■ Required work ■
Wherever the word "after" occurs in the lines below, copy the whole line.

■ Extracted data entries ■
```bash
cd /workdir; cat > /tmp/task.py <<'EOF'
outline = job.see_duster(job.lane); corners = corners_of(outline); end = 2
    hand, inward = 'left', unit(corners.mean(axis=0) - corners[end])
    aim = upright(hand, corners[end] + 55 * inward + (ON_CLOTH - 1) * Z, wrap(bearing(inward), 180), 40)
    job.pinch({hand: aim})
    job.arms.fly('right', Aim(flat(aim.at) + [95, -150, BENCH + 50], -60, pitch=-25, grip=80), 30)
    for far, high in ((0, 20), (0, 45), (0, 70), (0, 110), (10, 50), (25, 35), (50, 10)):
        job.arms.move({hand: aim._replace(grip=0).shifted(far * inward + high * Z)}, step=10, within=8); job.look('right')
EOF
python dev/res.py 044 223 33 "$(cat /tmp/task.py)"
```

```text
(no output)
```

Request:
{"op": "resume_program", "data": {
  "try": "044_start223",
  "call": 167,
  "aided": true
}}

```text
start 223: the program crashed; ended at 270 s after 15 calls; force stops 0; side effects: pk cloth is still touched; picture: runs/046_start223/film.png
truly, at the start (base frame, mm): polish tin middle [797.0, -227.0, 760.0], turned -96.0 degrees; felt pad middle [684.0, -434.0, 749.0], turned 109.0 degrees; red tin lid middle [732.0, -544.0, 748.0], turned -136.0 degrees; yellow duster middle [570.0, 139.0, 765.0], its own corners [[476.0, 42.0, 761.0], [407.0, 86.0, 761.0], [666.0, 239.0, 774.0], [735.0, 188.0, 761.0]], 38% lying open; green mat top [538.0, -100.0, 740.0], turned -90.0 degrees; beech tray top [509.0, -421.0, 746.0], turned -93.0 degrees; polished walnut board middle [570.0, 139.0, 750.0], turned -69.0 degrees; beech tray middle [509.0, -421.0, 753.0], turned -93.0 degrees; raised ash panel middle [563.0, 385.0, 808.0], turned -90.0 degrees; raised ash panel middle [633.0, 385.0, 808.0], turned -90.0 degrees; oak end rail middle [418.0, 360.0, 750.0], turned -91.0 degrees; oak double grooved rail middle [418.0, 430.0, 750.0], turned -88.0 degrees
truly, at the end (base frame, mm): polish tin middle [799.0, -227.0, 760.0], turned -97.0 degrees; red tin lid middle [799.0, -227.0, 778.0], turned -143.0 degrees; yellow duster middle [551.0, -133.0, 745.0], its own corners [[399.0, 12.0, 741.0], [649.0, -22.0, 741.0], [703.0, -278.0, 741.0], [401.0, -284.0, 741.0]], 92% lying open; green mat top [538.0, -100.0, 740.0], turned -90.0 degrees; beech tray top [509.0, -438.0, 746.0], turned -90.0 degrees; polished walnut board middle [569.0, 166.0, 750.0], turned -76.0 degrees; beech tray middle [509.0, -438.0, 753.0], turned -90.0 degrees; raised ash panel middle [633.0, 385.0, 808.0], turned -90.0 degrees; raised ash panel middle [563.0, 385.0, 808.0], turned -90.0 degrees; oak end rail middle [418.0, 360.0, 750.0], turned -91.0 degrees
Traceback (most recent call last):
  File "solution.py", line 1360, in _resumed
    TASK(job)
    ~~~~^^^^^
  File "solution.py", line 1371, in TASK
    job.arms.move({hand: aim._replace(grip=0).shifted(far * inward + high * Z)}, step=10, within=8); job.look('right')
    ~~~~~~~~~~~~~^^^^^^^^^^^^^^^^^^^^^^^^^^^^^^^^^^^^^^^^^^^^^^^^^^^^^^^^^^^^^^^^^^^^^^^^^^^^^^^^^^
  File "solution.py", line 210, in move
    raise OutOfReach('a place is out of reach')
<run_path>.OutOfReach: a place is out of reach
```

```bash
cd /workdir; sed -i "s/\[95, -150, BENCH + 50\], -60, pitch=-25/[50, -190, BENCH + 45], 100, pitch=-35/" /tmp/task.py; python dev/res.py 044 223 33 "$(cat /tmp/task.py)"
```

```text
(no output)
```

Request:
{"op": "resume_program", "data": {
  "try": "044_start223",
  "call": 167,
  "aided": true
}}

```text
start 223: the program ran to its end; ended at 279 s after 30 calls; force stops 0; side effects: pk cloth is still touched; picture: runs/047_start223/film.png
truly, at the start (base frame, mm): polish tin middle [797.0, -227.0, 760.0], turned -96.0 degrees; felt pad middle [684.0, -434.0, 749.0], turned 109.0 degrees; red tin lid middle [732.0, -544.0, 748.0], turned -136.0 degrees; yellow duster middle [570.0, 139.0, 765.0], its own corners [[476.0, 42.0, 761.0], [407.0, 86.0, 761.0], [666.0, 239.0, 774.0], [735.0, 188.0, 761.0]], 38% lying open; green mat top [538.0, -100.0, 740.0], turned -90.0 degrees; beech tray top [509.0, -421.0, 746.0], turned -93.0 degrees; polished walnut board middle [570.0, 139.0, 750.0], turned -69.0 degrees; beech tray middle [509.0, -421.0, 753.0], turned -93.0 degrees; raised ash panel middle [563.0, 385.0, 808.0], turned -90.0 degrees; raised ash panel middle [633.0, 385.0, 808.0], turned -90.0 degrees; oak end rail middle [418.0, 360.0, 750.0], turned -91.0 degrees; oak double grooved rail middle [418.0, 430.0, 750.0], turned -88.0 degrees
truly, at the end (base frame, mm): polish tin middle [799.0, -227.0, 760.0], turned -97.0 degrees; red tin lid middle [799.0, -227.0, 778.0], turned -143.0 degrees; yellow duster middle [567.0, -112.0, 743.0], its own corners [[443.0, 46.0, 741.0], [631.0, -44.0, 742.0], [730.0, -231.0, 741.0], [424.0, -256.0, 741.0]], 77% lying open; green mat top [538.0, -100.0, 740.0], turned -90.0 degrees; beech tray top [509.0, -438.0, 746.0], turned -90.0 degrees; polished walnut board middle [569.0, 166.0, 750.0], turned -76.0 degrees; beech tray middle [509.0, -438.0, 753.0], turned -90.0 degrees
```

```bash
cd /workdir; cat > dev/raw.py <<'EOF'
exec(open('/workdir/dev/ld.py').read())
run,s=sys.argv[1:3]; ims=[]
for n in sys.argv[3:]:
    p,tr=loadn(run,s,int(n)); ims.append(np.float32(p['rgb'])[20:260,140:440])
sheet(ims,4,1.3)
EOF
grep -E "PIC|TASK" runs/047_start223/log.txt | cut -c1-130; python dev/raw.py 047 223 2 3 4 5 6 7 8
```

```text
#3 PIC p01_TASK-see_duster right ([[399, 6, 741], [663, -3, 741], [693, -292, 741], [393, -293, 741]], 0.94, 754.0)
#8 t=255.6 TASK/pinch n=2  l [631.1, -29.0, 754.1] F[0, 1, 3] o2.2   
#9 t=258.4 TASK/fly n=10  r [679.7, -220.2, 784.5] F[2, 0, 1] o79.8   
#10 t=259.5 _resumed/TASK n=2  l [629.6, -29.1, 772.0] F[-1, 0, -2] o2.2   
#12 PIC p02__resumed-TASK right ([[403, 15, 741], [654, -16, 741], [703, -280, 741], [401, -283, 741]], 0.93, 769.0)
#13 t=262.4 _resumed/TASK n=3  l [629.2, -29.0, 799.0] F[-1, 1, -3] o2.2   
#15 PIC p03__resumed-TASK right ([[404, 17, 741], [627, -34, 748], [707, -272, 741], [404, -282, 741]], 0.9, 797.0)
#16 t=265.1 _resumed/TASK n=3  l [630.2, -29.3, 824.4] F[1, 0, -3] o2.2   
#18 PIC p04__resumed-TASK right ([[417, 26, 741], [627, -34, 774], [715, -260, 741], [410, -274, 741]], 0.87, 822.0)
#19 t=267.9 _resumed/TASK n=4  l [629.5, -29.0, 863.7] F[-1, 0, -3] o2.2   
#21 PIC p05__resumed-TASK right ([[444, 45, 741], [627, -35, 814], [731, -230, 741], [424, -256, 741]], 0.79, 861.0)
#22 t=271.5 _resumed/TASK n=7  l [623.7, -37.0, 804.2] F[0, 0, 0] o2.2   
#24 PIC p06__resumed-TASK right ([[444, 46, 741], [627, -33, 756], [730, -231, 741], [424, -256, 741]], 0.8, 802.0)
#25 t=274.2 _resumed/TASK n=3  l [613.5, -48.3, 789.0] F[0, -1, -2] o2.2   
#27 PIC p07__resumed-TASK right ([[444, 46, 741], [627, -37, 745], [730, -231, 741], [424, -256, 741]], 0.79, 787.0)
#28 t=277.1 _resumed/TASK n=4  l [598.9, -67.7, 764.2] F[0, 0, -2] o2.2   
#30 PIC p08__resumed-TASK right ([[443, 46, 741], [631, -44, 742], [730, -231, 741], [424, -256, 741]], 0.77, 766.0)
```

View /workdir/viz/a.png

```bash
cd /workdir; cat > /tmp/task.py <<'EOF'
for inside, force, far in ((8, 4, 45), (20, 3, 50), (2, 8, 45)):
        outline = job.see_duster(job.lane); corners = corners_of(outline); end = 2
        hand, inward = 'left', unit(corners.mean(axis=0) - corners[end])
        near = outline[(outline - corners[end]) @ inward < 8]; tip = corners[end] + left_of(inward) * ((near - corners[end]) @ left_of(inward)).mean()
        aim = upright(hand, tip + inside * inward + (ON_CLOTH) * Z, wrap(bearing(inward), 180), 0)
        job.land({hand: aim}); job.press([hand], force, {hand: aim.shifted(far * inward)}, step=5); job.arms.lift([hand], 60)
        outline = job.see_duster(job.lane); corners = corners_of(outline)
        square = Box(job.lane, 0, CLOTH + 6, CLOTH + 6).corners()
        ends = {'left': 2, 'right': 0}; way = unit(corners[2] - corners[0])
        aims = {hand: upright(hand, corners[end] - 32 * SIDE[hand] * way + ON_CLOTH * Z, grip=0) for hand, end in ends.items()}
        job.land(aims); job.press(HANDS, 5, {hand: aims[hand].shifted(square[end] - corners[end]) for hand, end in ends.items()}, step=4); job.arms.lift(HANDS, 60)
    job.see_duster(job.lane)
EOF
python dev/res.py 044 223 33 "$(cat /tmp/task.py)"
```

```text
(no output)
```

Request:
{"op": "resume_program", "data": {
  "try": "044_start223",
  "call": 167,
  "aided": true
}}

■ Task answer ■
start 223: the program crashed; ended at 270 s after 15 calls; force stops 0; side effects: pk cloth is still touched; picture: runs/046_start223/film.png
start 223: the program ran to its end; ended at 279 s after 30 calls; force stops 0; side effects: pk cloth is still touched; picture: runs/047_start223/film.png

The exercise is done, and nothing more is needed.